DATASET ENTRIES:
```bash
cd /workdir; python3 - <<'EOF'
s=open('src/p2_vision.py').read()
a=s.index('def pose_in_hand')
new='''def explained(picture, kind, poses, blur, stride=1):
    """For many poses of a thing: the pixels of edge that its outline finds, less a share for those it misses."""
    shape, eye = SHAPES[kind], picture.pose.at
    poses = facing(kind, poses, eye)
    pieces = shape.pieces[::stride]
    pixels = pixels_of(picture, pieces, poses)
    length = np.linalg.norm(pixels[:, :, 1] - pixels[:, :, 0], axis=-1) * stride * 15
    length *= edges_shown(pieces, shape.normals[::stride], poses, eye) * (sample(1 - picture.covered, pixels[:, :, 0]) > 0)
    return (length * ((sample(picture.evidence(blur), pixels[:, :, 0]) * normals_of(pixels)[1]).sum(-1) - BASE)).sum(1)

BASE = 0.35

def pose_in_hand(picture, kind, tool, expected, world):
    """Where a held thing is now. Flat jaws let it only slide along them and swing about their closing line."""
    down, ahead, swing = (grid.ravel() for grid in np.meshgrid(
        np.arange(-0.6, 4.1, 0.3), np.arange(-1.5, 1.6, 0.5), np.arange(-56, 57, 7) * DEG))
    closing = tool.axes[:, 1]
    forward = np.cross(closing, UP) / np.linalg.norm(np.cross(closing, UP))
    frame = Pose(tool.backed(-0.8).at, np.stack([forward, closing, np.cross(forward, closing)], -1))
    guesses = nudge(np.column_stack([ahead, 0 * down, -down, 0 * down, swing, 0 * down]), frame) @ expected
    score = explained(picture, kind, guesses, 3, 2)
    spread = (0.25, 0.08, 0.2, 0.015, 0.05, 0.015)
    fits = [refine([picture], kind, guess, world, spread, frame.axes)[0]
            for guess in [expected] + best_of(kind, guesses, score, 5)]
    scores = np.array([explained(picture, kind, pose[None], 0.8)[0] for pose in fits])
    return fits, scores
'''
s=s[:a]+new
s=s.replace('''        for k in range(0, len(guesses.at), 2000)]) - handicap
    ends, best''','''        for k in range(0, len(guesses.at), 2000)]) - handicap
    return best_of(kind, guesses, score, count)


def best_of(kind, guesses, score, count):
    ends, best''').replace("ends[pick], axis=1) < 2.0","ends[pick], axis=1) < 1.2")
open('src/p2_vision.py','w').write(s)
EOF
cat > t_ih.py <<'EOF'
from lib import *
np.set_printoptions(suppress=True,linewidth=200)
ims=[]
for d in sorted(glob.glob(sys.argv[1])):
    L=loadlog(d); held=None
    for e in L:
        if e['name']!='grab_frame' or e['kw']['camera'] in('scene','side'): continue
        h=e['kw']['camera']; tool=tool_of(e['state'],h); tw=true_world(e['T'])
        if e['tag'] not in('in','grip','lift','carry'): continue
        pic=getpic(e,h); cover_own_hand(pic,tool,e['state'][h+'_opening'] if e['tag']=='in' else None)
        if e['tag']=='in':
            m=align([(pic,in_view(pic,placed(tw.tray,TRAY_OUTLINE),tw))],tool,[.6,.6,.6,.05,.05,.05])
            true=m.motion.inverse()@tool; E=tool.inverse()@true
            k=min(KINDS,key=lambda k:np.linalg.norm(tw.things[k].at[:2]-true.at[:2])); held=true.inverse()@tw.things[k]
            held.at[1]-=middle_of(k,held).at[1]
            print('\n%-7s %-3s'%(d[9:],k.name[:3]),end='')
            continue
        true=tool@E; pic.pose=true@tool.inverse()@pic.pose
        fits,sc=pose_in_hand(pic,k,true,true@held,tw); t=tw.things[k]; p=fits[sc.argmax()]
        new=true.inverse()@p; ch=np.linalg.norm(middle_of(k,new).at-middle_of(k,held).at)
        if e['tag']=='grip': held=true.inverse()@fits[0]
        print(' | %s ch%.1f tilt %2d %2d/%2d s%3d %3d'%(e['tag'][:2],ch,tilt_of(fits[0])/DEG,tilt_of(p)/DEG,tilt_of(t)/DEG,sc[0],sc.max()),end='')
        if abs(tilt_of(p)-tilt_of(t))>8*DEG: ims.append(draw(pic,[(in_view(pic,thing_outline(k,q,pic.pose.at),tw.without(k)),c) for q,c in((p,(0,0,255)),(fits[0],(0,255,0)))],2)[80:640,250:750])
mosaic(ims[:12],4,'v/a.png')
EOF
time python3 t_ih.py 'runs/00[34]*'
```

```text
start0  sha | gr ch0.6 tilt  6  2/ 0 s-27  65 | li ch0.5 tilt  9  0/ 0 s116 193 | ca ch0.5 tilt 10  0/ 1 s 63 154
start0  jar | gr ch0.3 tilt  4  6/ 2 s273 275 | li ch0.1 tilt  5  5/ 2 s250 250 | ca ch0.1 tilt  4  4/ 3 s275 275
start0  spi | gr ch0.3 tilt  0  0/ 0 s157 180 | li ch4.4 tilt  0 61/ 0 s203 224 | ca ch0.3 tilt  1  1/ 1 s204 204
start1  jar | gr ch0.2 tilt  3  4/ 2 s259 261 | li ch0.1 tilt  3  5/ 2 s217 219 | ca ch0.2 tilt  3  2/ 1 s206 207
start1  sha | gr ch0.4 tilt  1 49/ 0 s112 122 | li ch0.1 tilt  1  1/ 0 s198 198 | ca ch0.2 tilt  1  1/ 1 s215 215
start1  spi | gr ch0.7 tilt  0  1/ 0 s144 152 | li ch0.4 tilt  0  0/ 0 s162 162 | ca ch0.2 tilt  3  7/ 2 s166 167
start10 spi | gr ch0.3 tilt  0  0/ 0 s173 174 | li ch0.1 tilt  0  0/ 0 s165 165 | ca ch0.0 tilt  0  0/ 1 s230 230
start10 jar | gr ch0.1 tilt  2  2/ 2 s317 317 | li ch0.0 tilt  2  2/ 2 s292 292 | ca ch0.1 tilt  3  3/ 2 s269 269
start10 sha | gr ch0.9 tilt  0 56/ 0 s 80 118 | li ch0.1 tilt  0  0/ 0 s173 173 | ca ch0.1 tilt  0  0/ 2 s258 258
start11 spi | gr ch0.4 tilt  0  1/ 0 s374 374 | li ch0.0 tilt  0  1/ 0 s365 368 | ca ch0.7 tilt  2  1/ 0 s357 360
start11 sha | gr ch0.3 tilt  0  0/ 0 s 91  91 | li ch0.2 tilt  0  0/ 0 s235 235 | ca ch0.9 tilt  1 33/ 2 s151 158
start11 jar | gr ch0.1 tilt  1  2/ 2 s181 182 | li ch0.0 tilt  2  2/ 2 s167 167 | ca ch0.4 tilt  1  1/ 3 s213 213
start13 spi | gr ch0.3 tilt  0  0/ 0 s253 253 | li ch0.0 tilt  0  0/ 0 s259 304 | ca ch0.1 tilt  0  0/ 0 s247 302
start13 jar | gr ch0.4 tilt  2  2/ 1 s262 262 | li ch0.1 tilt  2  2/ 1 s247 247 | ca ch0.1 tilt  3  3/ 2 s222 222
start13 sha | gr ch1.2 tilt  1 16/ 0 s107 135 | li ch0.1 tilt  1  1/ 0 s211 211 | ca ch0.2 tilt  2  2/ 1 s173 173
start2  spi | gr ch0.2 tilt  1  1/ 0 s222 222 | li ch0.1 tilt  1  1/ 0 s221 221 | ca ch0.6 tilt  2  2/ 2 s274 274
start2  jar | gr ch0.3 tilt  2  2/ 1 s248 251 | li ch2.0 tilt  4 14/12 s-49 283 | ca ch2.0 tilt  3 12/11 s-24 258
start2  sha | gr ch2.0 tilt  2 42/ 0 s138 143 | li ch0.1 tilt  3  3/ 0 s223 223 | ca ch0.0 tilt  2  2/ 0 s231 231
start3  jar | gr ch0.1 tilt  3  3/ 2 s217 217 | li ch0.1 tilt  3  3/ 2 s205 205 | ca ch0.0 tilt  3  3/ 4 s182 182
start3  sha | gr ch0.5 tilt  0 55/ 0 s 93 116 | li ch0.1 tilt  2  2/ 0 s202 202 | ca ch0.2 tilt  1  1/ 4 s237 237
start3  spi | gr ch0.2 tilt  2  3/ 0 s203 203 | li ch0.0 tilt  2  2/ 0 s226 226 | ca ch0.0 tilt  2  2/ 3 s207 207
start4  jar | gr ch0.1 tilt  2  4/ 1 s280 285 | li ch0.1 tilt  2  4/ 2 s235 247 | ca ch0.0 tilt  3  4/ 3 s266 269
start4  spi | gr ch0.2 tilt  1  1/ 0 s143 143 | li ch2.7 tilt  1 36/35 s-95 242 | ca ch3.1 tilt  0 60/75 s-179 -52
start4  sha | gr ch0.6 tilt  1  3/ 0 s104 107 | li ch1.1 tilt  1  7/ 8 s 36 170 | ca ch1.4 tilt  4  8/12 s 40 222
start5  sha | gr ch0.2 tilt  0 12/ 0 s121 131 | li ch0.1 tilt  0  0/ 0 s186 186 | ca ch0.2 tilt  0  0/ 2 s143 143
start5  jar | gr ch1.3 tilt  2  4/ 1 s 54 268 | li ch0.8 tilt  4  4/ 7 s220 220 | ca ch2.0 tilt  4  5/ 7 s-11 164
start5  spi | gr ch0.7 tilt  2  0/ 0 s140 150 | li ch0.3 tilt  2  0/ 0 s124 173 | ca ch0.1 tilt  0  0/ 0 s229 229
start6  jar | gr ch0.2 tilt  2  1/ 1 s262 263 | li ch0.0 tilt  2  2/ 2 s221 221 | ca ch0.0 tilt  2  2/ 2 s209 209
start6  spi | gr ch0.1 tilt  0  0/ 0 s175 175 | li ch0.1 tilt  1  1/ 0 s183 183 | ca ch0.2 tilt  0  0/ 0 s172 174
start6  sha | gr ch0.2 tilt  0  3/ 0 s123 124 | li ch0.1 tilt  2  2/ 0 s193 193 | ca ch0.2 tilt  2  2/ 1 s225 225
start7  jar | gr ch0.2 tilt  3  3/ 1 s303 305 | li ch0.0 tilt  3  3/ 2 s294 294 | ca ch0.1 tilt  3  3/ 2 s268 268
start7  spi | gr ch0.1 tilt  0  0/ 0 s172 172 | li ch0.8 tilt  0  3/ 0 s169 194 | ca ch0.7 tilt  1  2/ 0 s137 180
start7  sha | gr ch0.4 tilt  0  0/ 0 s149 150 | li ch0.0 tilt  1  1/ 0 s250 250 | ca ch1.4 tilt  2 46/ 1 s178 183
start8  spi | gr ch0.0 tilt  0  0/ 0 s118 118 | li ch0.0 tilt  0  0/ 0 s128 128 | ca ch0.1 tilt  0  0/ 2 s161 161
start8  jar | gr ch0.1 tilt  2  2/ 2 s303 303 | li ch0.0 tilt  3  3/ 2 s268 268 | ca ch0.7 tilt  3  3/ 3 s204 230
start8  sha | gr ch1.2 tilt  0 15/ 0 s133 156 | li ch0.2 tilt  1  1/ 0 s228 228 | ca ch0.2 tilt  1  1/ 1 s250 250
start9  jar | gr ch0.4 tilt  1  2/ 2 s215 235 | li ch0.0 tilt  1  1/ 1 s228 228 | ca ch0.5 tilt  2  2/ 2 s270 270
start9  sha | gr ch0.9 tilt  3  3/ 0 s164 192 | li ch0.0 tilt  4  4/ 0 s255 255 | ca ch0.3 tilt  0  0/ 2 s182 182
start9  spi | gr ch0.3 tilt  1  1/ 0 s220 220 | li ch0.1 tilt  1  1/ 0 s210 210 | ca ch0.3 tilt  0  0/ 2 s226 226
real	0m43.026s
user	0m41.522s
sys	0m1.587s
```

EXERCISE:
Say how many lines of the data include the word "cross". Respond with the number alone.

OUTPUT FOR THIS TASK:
2